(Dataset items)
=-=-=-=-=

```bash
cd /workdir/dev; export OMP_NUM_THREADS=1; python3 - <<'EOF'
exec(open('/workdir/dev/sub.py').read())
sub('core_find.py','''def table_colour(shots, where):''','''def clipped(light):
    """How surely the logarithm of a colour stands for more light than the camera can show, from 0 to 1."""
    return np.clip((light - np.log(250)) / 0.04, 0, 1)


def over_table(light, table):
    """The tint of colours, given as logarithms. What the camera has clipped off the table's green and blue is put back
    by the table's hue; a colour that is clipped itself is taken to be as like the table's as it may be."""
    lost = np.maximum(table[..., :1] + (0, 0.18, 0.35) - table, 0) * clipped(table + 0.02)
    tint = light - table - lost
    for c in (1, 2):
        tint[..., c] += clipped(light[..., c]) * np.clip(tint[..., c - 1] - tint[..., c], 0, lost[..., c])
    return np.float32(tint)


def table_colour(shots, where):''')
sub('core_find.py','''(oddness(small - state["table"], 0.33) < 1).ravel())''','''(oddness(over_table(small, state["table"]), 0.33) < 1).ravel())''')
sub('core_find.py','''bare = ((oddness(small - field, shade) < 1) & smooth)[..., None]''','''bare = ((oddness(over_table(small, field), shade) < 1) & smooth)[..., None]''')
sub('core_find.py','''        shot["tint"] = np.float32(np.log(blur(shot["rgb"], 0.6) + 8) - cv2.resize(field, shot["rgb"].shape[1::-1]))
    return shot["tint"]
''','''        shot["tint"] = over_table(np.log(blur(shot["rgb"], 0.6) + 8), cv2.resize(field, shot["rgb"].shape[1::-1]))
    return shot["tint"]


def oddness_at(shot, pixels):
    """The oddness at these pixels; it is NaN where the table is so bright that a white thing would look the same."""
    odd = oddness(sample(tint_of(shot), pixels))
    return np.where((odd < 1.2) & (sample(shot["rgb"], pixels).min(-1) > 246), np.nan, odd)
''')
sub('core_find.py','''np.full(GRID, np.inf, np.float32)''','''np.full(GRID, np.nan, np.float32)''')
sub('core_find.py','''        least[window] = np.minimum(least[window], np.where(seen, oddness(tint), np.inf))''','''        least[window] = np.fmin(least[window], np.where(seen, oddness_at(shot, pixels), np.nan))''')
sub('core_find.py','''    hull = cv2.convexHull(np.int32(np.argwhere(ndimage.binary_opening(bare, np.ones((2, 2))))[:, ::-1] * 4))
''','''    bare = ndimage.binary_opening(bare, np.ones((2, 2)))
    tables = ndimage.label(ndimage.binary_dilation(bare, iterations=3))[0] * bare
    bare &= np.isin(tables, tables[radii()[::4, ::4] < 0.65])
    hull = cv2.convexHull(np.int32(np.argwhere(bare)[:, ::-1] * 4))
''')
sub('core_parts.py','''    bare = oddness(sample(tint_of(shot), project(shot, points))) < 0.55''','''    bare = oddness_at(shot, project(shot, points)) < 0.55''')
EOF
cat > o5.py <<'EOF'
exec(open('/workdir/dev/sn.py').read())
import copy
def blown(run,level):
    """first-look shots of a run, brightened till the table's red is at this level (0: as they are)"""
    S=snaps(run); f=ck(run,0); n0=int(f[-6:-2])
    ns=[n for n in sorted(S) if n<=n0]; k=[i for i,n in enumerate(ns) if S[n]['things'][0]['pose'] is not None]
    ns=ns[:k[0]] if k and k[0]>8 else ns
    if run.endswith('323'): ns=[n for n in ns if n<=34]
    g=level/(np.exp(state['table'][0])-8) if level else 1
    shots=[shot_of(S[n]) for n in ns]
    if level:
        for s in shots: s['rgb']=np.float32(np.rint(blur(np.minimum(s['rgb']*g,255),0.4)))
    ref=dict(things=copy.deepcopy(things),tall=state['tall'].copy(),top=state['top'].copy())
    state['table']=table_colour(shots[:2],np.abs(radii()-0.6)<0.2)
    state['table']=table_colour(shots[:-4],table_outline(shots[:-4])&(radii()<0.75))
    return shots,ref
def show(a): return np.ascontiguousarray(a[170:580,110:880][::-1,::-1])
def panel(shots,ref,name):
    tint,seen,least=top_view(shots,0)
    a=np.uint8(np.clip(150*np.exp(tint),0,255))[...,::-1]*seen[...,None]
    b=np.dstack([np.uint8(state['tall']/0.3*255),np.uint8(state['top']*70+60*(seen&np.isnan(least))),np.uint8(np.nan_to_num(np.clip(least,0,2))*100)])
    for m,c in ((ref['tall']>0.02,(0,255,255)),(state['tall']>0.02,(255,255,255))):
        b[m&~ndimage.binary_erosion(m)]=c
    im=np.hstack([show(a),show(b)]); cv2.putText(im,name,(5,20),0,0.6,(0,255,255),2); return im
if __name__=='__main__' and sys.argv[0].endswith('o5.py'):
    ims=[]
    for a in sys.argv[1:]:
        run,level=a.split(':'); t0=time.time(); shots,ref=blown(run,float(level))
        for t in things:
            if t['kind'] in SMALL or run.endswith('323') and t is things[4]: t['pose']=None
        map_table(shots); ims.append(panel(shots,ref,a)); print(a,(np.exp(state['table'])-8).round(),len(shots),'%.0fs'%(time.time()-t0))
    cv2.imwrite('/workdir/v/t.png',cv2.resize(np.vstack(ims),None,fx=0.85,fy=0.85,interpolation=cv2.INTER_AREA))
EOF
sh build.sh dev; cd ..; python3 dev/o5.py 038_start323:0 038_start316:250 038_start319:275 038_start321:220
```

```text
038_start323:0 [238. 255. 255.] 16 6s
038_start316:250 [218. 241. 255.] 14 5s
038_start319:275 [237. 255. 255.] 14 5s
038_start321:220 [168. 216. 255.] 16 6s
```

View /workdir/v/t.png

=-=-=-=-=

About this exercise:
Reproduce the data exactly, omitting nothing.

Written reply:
```bash
cd /workdir/dev; export OMP_NUM_THREADS=1; python3 - <<'EOF'
exec(open('/workdir/dev/sub.py').read())
sub('core_find.py','''def table_colour(shots, where):''','''def clipped(light):
    """How surely the logarithm of a colour stands for more light than the camera can show, from 0 to 1."""
    return np.clip((light - np.log(250)) / 0.04, 0, 1)


def over_table(light, table):
    """The tint of colours, given as logarithms. What the camera has clipped off the table's green and blue is put back
    by the table's hue; a colour that is clipped itself is taken to be as like the table's as it may be."""
    lost = np.maximum(table[..., :1] + (0, 0.18, 0.35) - table, 0) * clipped(table + 0.02)
    tint = light - table - lost
    for c in (1, 2):
        tint[..., c] += clipped(light[..., c]) * np.clip(tint[..., c - 1] - tint[..., c], 0, lost[..., c])
    return np.float32(tint)


def table_colour(shots, where):''')
sub('core_find.py','''(oddness(small - state["table"], 0.33) < 1).ravel())''','''(oddness(over_table(small, state["table"]), 0.33) < 1).ravel())''')
sub('core_find.py','''bare = ((oddness(small - field, shade) < 1) & smooth)[..., None]''','''bare = ((oddness(over_table(small, field), shade) < 1) & smooth)[..., None]''')
sub('core_find.py','''        shot["tint"] = np.float32(np.log(blur(shot["rgb"], 0.6) + 8) - cv2.resize(field, shot["rgb"].shape[1::-1]))
    return shot["tint"]
''','''        shot["tint"] = over_table(np.log(blur(shot["rgb"], 0.6) + 8), cv2.resize(field, shot["rgb"].shape[1::-1]))
    return shot["tint"]


def oddness_at(shot, pixels):
    """The oddness at these pixels; it is NaN where the table is so bright that a white thing would look the same."""
    odd = oddness(sample(tint_of(shot), pixels))
    return np.where((odd < 1.2) & (sample(shot["rgb"], pixels).min(-1) > 246), np.nan, odd)
''')
sub('core_find.py','''np.full(GRID, np.inf, np.float32)''','''np.full(GRID, np.nan, np.float32)''')
sub('core_find.py','''        least[window] = np.minimum(least[window], np.where(seen, oddness(tint), np.inf))''','''        least[window] = np.fmin(least[window], np.where(seen, oddness_at(shot, pixels), np.nan))''')
sub('core_find.py','''    hull = cv2.convexHull(np.int32(np.argwhere(ndimage.binary_opening(bare, np.ones((2, 2))))[:, ::-1] * 4))
''','''    bare = ndimage.binary_opening(bare, np.ones((2, 2)))
    tables = ndimage.label(ndimage.binary_dilation(bare, iterations=3))[0] * bare
    bare &= np.isin(tables, tables[radii()[::4, ::4] < 0.65])
    hull = cv2.convexHull(np.int32(np.argwhere(bare)[:, ::-1] * 4))
''')
sub('core_parts.py','''    bare = oddness(sample(tint_of(shot), project(shot, points))) < 0.55''','''    bare = oddness_at(shot, project(shot, points)) < 0.55''')
EOF
cat > o5.py <<'EOF'
exec(open('/workdir/dev/sn.py').read())
import copy
def blown(run,level):
    """first-look shots of a run, brightened till the table's red is at this level (0: as they are)"""
    S=snaps(run); f=ck(run,0); n0=int(f[-6:-2])
    ns=[n for n in sorted(S) if n<=n0]; k=[i for i,n in enumerate(ns) if S[n]['things'][0]['pose'] is not None]
    ns=ns[:k[0]] if k and k[0]>8 else ns
    if run.endswith('323'): ns=[n for n in ns if n<=34]
    g=level/(np.exp(state['table'][0])-8) if level else 1
    shots=[shot_of(S[n]) for n in ns]
    if level:
        for s in shots: s['rgb']=np.float32(np.rint(blur(np.minimum(s['rgb']*g,255),0.4)))
    ref=dict(things=copy.deepcopy(things),tall=state['tall'].copy(),top=state['top'].copy())
    state['table']=table_colour(shots[:2],np.abs(radii()-0.6)<0.2)
    state['table']=table_colour(shots[:-4],table_outline(shots[:-4])&(radii()<0.75))
    return shots,ref
def show(a): return np.ascontiguousarray(a[170:580,110:880][::-1,::-1])
def panel(shots,ref,name):
    tint,seen,least=top_view(shots,0)
    a=np.uint8(np.clip(150*np.exp(tint),0,255))[...,::-1]*seen[...,None]
    b=np.dstack([np.uint8(state['tall']/0.3*255),np.uint8(state['top']*70+60*(seen&np.isnan(least))),np.uint8(np.nan_to_num(np.clip(least,0,2))*100)])
    for m,c in ((ref['tall']>0.02,(0,255,255)),(state['tall']>0.02,(255,255,255))):
        b[m&~ndimage.binary_erosion(m)]=c
    im=np.hstack([show(a),show(b)]); cv2.putText(im,name,(5,20),0,0.6,(0,255,255),2); return im
if __name__=='__main__' and sys.argv[0].endswith('o5.py'):
    ims=[]
    for a in sys.argv[1:]:
        run,level=a.split(':'); t0=time.time(); shots,ref=blown(run,float(level))
        for t in things:
            if t['kind'] in SMALL or run.endswith('323') and t is things[4]: t['pose']=None
        map_table(shots); ims.append(panel(shots,ref,a)); print(a,(np.exp(state['table'])-8).round(),len(shots),'%.0fs'%(time.time()-t0))
    cv2.imwrite('/workdir/v/t.png',cv2.resize(np.vstack(ims),None,fx=0.85,fy=0.85,interpolation=cv2.INTER_AREA))
EOF
sh build.sh dev; cd ..; python3 dev/o5.py 038_start323:0 038_start316:250 038_start319:275 038_start321:220
```

```text
038_start323:0 [238. 255. 255.] 16 6s
038_start316:250 [218. 241. 255.] 14 5s
038_start319:275 [237. 255. 255.] 14 5s
038_start321:220 [168. 216. 255.] 16 6s
```

View /workdir/v/t.png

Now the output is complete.